Stéphanie Périquet

Last update: 9 August 2017

Title: Sharing the top: How do Spotted hyaenas cope with Lions?

Summary

The main goal of this project is to provide sound data to better understand how hyaenas and lions can coexist in the same area.

We will determine the extent of competition for food and habitat between these 2 species that will help taking management decision for the conservations of large carnivores in Africa. This will also help to understand why hyaenas, lions and other large carnivore go out of protected areas where they get into conflicts with local communities.

Top carnivores determine biodiversity of an ecosystem through herbivore predation but also through interacting with sympatric carnivore populations. Carnivores are also a source of tourism and trophy hunting incomes  and carnivore conservation can bring money to local communities. The conservation of such emblematic species is particularly important in Africa, where ungulates and carnivores diversity is particularly high.

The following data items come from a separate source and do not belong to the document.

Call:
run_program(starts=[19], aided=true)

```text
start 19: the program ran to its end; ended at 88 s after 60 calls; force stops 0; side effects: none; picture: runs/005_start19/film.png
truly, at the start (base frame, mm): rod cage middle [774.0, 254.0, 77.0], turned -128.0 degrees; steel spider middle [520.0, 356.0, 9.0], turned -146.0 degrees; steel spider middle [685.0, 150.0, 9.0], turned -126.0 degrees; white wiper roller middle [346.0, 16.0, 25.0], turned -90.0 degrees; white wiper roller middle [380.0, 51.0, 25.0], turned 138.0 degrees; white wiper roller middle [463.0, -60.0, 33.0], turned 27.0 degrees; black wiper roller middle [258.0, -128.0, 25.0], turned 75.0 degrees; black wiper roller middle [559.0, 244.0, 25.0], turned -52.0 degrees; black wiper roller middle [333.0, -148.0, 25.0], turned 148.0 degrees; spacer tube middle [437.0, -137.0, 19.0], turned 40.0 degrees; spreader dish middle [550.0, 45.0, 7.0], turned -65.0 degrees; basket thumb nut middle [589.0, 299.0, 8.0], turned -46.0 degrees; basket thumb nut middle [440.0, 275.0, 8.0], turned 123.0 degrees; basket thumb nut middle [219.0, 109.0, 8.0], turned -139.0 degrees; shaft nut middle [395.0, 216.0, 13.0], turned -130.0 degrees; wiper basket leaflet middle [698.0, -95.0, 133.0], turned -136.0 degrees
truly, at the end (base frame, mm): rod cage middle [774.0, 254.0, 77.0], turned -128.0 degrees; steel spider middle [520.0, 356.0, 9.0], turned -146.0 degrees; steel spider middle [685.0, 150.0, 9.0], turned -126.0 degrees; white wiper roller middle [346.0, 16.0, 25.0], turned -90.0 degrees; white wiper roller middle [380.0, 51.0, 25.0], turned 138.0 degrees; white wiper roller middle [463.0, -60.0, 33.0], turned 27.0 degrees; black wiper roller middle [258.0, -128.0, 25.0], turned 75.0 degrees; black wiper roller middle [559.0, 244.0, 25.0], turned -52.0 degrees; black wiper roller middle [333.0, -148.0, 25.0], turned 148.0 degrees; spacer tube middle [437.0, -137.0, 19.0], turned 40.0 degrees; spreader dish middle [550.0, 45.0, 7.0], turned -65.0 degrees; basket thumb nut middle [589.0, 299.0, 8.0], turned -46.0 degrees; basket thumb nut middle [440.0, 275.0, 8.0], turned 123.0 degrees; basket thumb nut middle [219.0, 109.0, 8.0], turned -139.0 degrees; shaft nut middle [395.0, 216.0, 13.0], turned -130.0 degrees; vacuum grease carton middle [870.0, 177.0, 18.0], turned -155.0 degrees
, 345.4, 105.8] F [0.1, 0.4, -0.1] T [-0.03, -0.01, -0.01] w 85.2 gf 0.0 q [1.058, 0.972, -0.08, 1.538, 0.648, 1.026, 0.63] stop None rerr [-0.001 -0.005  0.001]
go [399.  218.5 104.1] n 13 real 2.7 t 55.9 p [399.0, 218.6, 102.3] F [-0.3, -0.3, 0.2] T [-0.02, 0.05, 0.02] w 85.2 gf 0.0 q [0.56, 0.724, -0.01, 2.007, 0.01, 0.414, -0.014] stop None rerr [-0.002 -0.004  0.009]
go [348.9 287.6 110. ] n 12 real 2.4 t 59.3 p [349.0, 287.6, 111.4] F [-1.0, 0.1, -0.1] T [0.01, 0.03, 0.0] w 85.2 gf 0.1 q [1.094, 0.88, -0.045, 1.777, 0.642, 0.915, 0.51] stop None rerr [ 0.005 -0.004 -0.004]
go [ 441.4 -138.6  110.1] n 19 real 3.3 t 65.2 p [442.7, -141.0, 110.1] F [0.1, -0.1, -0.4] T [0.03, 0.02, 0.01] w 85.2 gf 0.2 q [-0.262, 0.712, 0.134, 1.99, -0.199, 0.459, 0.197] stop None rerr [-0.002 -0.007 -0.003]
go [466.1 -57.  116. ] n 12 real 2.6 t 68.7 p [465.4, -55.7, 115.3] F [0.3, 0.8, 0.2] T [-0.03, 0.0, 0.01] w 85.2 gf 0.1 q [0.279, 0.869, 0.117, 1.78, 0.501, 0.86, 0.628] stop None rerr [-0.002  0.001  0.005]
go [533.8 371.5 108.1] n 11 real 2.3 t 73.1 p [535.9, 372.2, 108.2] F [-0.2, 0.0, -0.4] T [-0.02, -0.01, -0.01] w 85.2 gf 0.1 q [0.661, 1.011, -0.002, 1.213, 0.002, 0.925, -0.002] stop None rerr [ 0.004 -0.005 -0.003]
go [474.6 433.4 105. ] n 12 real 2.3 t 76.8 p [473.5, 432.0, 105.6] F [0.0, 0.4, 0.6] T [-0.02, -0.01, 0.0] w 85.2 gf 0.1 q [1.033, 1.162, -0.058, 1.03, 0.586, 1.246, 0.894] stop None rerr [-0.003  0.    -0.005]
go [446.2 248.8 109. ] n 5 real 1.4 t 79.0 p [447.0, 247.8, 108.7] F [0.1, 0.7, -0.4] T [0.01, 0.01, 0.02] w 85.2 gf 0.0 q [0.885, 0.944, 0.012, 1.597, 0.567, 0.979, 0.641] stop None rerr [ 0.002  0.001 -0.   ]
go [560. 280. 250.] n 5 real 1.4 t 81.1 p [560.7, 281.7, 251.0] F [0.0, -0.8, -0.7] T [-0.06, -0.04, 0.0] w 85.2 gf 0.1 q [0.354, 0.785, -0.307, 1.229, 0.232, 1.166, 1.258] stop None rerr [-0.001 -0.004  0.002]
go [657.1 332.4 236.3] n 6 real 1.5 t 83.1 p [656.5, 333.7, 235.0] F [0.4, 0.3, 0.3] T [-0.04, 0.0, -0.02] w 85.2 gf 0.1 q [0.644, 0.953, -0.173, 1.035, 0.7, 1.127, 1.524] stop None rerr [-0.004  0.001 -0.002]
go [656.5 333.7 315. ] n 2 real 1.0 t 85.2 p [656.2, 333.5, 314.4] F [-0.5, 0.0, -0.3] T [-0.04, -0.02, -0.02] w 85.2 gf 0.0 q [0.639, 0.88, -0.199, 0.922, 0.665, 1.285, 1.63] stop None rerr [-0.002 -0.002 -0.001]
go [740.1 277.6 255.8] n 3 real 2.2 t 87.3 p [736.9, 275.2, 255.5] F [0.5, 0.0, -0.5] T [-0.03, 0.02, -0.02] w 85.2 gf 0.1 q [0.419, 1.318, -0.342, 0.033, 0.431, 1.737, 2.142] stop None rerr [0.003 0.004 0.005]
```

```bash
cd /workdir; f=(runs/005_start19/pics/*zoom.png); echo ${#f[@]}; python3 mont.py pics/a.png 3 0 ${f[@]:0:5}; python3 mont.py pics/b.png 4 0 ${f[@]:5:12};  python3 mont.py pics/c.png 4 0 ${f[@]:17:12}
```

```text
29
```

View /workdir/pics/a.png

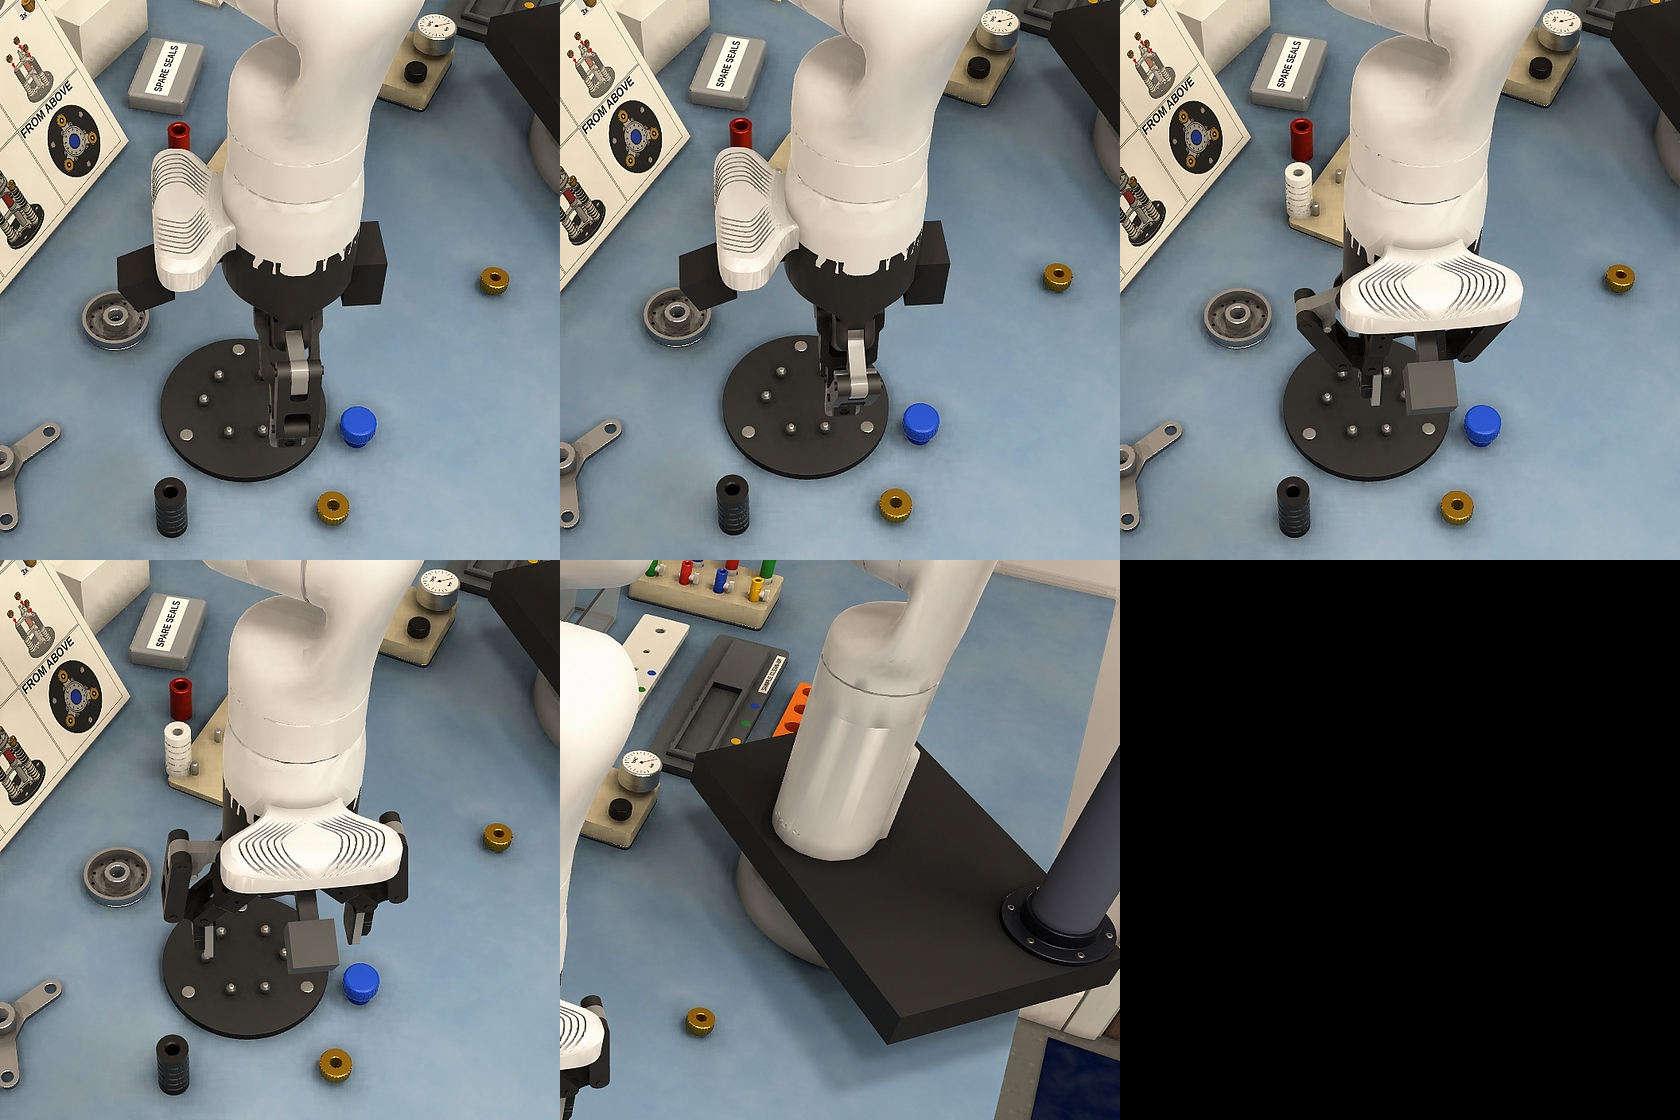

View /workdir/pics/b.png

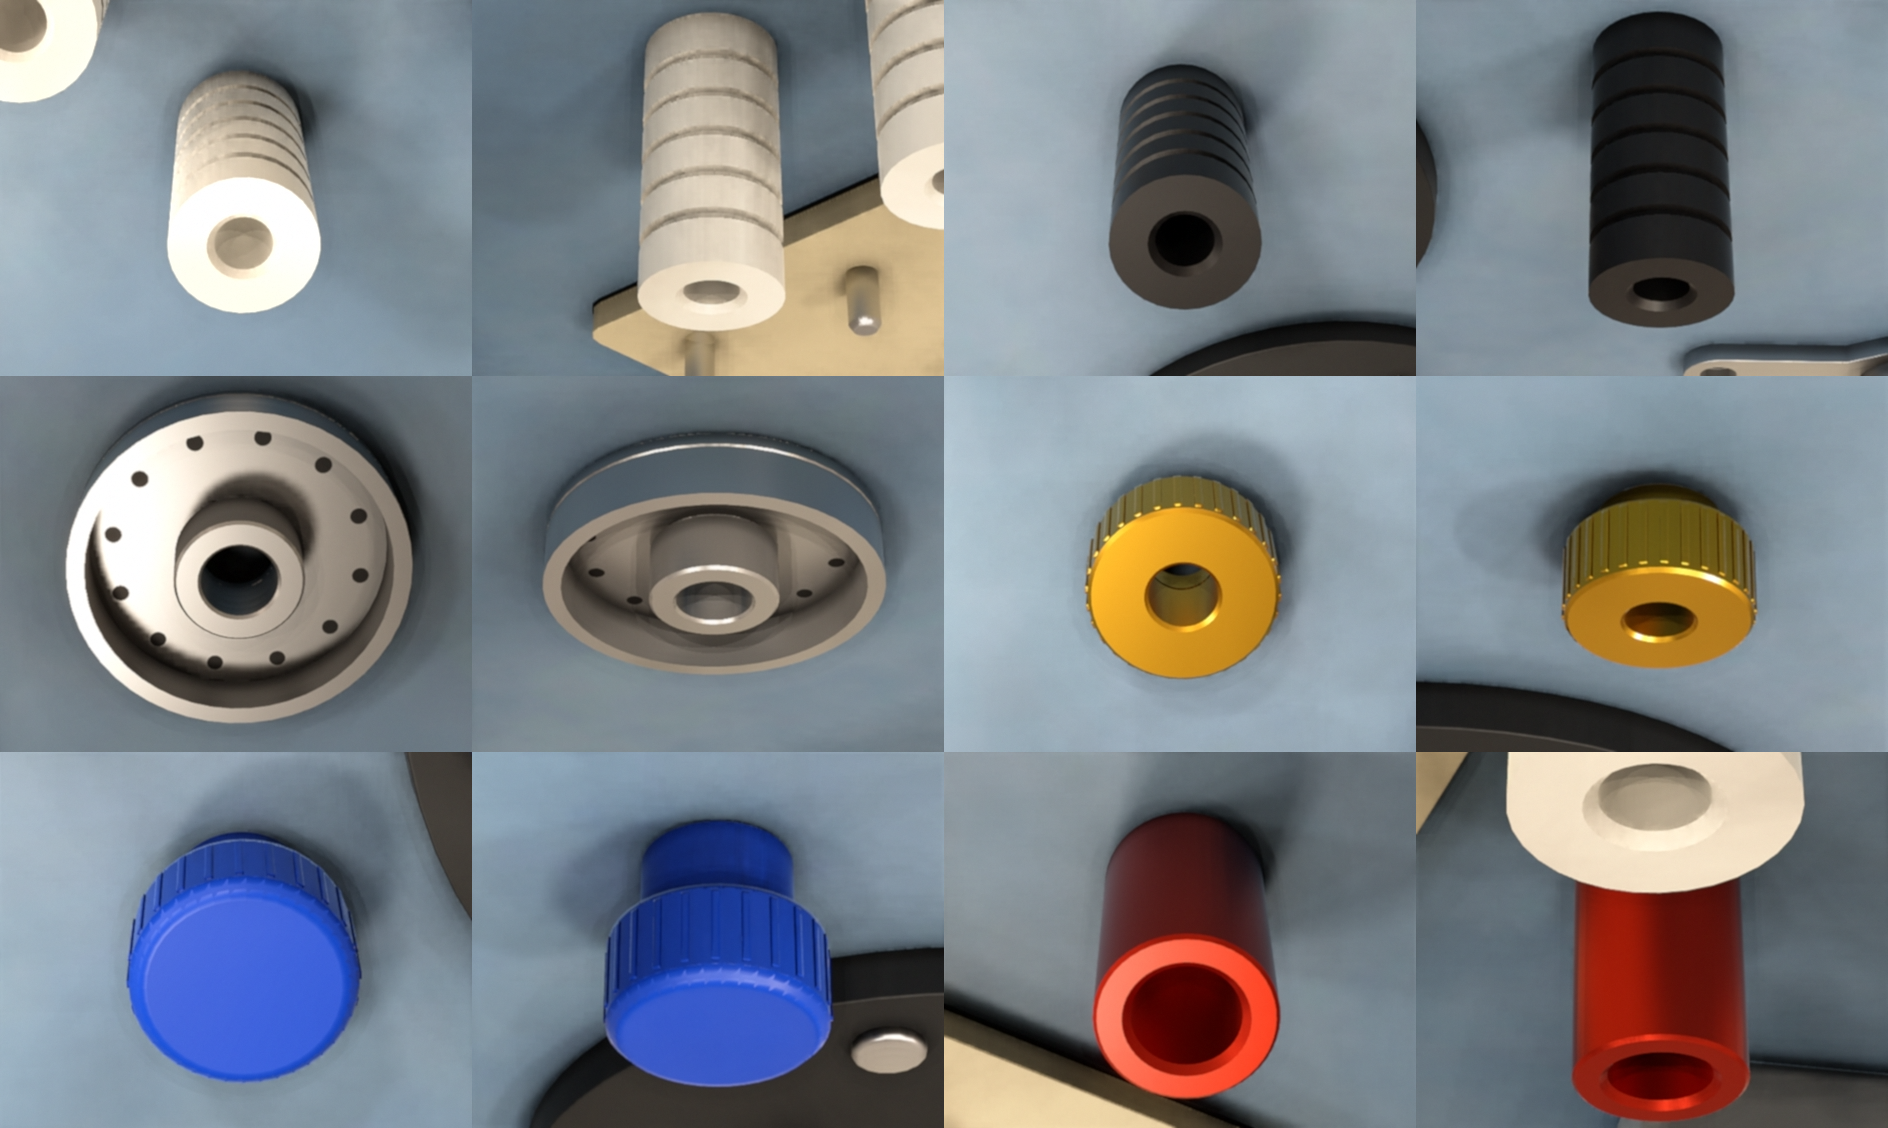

Interspecific competition has been studied extensively for wild dogs and cheetahs versus lions, but very little is know on the extent of such a competition between the 2 top predators: lions and spotted hyenas. Spotted hyaenas have to cope with avoiding lions and staying close to them to gain access to food resources. In Hwange protected area, competition with lions have become more intense since lion trophy hunting had been banned since 2004. Male lions are doing particularly well and their presence at a carcass is assumed to prevent hyaenas to access it. Approximately 50 lions in Hwange National Park (HNP or Hwange hereafter) are already equipped with VHF, GPS or satellite collars (Hwange Lion Research, WildCRU, Oxford) and their ecology in this park is well known. These data can be used to better understand lion-hyaena interactions.

The aim of this PhD is to understand which mechanisms allow for coexistence between spotted hyaenas and lions in the wooded savannah of Hwange National Park.

Our main focus is to understand how lions and hyaenas can coexist when they are suppose to compete with each other quite intensively. To do this, we first need to get a better knowledge on hyaena ecology in wooded environment, as most of the previous studies have been conducted in the plains of East Africa or the desert of Southern Africa. This will be done thanks to GPS collars, behavioural observations, den survey and populations estimation. More GPS collars are to be deployed in 2012.

From there, we aim to untangle relationships between lions and hyaenas in HNP. The major requirement for this is to be able to get GPS data on the 2 species to study how they user their habitat (space and time) depending on the other. Data from these collars will give us information on lion and hyaena habitat selection (depending on prey availability, water sources…) to determine whether they avoid each other. We will also provide a detailed analysis of their diet to quantify the extent of their competition for food.

Furthermore, we need a better understanding of the interactions between large carnivores if we want to limit the impact of human-wildlife conflicts on their populations. Indeed, as large carnivores are more and more confined to protected area, competition is likely to increase and push them outside such areas, into communal areas where they prey on livestock.